Первин не успела остановить девочку — та ринулась в спальню. Падмабаи рыдала, трясла бабушку, ожидая, что та откликнется. Фрейлины бросились было к ней, но Первин упреждающе подняла руку. Не нужно мешать последней встрече Падмабаи с бабушкой. Бабушка, сколько видела Первин, обращалась с девочкой резко, однако княжна явно ее любила.
Падмабаи прижалась лбом к бледной щеке бабушки. Потом шагнула назад, посмотрела на Первин. И тихо произнесла:
— В следующей жизни она будет бабочкой. Красно-белой, это мои любимые цвета. И будет порхать со мной рядом в саду.

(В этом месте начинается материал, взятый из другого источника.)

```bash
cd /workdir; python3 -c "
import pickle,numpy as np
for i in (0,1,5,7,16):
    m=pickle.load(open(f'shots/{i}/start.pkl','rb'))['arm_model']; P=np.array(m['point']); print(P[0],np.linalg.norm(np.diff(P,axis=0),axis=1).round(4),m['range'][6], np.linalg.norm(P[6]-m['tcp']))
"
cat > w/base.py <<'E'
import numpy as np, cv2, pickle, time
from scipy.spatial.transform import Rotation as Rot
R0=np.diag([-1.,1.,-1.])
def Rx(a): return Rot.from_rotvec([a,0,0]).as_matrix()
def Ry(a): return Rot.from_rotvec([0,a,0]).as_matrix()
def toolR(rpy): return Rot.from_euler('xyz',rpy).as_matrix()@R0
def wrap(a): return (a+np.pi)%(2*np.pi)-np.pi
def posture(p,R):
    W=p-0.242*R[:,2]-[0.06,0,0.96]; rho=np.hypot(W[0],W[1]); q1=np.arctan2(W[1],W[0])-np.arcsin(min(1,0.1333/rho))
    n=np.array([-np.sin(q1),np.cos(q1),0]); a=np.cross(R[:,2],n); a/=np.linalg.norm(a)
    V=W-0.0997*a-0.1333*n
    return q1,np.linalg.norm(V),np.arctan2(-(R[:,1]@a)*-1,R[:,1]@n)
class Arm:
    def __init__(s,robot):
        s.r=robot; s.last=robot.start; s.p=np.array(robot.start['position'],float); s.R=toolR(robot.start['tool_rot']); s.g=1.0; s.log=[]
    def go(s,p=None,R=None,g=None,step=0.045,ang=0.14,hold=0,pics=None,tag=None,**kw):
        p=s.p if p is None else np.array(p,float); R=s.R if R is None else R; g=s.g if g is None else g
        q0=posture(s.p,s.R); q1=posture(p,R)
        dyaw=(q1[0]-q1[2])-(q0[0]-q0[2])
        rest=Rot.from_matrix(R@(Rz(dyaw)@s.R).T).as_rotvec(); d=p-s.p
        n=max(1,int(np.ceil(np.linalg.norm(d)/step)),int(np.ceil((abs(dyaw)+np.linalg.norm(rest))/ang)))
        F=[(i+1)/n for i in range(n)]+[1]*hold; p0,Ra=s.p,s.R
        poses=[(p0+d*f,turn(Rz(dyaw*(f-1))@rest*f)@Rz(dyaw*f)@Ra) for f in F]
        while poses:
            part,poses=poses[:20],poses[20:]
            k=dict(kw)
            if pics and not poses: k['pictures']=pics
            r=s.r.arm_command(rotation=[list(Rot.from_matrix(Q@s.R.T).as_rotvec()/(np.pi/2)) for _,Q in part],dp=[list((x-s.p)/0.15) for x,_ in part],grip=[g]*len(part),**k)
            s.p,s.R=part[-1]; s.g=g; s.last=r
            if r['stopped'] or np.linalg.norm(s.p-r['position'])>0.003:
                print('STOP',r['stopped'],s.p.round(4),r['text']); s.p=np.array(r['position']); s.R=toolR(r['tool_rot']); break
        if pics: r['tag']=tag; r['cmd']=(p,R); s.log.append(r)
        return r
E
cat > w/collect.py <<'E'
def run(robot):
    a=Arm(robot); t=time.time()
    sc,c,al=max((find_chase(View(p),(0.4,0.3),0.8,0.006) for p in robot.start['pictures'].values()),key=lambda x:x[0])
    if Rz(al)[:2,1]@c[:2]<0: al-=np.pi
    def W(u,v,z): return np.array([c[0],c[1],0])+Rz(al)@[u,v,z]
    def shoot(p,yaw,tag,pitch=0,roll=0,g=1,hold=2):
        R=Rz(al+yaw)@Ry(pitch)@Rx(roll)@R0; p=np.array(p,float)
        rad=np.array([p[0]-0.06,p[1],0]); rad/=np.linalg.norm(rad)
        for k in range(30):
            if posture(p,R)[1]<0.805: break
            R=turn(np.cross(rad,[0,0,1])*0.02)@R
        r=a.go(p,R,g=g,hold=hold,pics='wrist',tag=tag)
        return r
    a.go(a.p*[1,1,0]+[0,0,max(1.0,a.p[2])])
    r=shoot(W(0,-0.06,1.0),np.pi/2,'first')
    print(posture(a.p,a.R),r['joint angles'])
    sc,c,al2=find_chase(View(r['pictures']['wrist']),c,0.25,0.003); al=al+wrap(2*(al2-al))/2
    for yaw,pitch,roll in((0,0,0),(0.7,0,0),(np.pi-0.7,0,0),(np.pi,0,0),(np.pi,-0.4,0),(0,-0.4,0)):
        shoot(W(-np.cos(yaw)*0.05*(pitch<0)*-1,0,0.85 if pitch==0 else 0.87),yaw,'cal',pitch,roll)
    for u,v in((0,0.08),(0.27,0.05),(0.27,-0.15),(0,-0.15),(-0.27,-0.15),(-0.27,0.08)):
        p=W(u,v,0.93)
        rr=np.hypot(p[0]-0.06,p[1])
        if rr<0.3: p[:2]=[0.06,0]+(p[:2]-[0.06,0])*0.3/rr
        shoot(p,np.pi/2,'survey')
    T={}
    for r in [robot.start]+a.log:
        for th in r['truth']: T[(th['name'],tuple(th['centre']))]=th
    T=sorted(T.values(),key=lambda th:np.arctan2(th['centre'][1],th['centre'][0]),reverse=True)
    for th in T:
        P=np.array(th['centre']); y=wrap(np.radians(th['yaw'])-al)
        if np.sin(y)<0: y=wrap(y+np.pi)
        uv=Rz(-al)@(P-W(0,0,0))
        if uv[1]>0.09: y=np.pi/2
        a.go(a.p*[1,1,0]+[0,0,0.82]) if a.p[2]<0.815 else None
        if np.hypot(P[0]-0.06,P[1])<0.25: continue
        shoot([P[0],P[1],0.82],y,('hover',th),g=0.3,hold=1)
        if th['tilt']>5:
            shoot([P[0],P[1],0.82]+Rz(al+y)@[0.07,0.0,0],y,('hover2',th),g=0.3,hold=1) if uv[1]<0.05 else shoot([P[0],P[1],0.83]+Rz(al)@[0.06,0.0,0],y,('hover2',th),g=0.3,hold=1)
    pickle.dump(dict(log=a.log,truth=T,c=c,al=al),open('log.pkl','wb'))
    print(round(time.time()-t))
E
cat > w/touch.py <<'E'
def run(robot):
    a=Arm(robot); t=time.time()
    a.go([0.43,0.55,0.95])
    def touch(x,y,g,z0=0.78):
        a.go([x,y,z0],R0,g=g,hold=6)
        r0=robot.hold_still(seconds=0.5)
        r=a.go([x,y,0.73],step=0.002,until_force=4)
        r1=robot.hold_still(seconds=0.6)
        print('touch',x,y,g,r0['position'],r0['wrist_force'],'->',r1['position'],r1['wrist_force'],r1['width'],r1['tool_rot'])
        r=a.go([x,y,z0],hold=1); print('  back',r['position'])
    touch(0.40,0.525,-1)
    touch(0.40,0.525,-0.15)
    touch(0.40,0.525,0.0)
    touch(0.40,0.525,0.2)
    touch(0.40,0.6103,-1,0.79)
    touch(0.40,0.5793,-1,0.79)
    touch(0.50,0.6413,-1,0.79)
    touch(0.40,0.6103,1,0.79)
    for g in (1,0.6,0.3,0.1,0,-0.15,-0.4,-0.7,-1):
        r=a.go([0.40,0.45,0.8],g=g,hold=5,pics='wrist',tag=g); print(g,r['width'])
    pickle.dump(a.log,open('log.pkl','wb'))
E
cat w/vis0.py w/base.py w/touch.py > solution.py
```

— Обязательно. — Слова девочки тронули Первин. В индуизме каждому дается следующая попытка, возможность вернуться к жизни в ином воплощении. Бабочка казалась подходящей метафорой для раджматы, которая когда-то очень любила праздники, но не любила удаляться от места своего обитания. — Ей будет очень хорошо в таком облике.
— Ай [43] сказала мне, что Пратап Рао стал ветром, который ревет по ночам. Так он говорит нам, что все у него хорошо. Ну а Вагх? — Голос дрогнул, когда девочка произносила прозвище брата — так его называли лишь члены правящей семьи. — Он когда-нибудь вернется или я теперь совсем одна?
— Одна вы точно не останетесь. Никому неведома воля божества, но мы сделаем все, чтобы найти их обоих. — Первин договорила и заметила, что Рама одобрительно кивнул. То, что он готов ей содействовать, сильно ее приободрило.